Spiraling Edge: Fast Surface Reconstruction from Partially Organized Sample Points
Patricia Crossno and Edward Angel
Proceedings Visualization '99 (Vis '99), October 1999
Many applications produce three-dimensional points that must be further processed to generate a surface. Surface reconstruction algorithms that start with a set of unorganized points are extremely time-consuming. Sometimes however, points are generated such that there is additional information available to the reconstruction algorithm. We present Spiraling Edge, a specialized algorithm for surface reconstruction that is three orders of magnitude faster than algorithms for the general case. In addition to sample point locations, our algorithm starts with normal information and knowledge of each point's neighbors. Our algorithm produces a localized approximation to the surface by creating a star-shaped triangulation between a point and a subset of its nearest neighbors. This surface patch is extended by locally triangulating each of the points along the edge of the patch. As each edge point is triangulated, it is removed from the edge and new edge points along the patch's edge are inserted in its place. The updated edge spirals out over the surface until the edge encounters a surface boundary and stops growing in that direction, or until the edge reduces to a small hole that is filled by the final triangle.
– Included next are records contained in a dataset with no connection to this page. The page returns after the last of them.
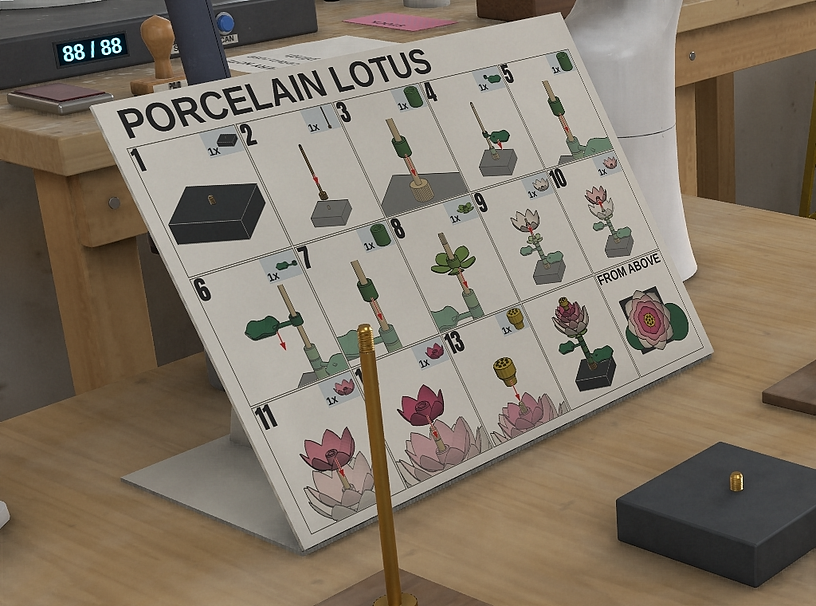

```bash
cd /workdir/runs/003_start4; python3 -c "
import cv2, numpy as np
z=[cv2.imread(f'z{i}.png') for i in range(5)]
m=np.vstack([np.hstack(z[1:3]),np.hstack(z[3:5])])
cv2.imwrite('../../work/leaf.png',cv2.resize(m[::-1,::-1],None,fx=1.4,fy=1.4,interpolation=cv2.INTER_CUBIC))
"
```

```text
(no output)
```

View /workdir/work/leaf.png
Isosurface Extraction Using Particle Systems
Patricia Crossno and Edward Angel
Proceedings Visualization '97 (Vis '97), October 1997
Presents a new approach to isosurface extraction from volume data using particle systems. Particle behavior is dynamic and can be based on laws of physics or artificial rules. For isosurface extraction, we program particles to be attracted towards a specific surface value while simultaneously repelling adjacent particles. The repulsive forces are based on the curvature of the surface at that location. A birth-death process results in a denser concentration of particles in areas of high curvature and sparser populations in areas of lower curvature. The overall level of detail is controlled through a scaling factor that increases or decreases the repulsive forces of the particles. Once particles reach equilibrium, their locations are used as vertices in generating a triangular mesh of the surface. The advantages of our approach include: vertex densities are based on surface features rather than on the sampling rate of the volume; a single scaling factor simplifies level-of-detail control; and meshing is efficient because it uses neighbor information that has already been generated during the force calculations.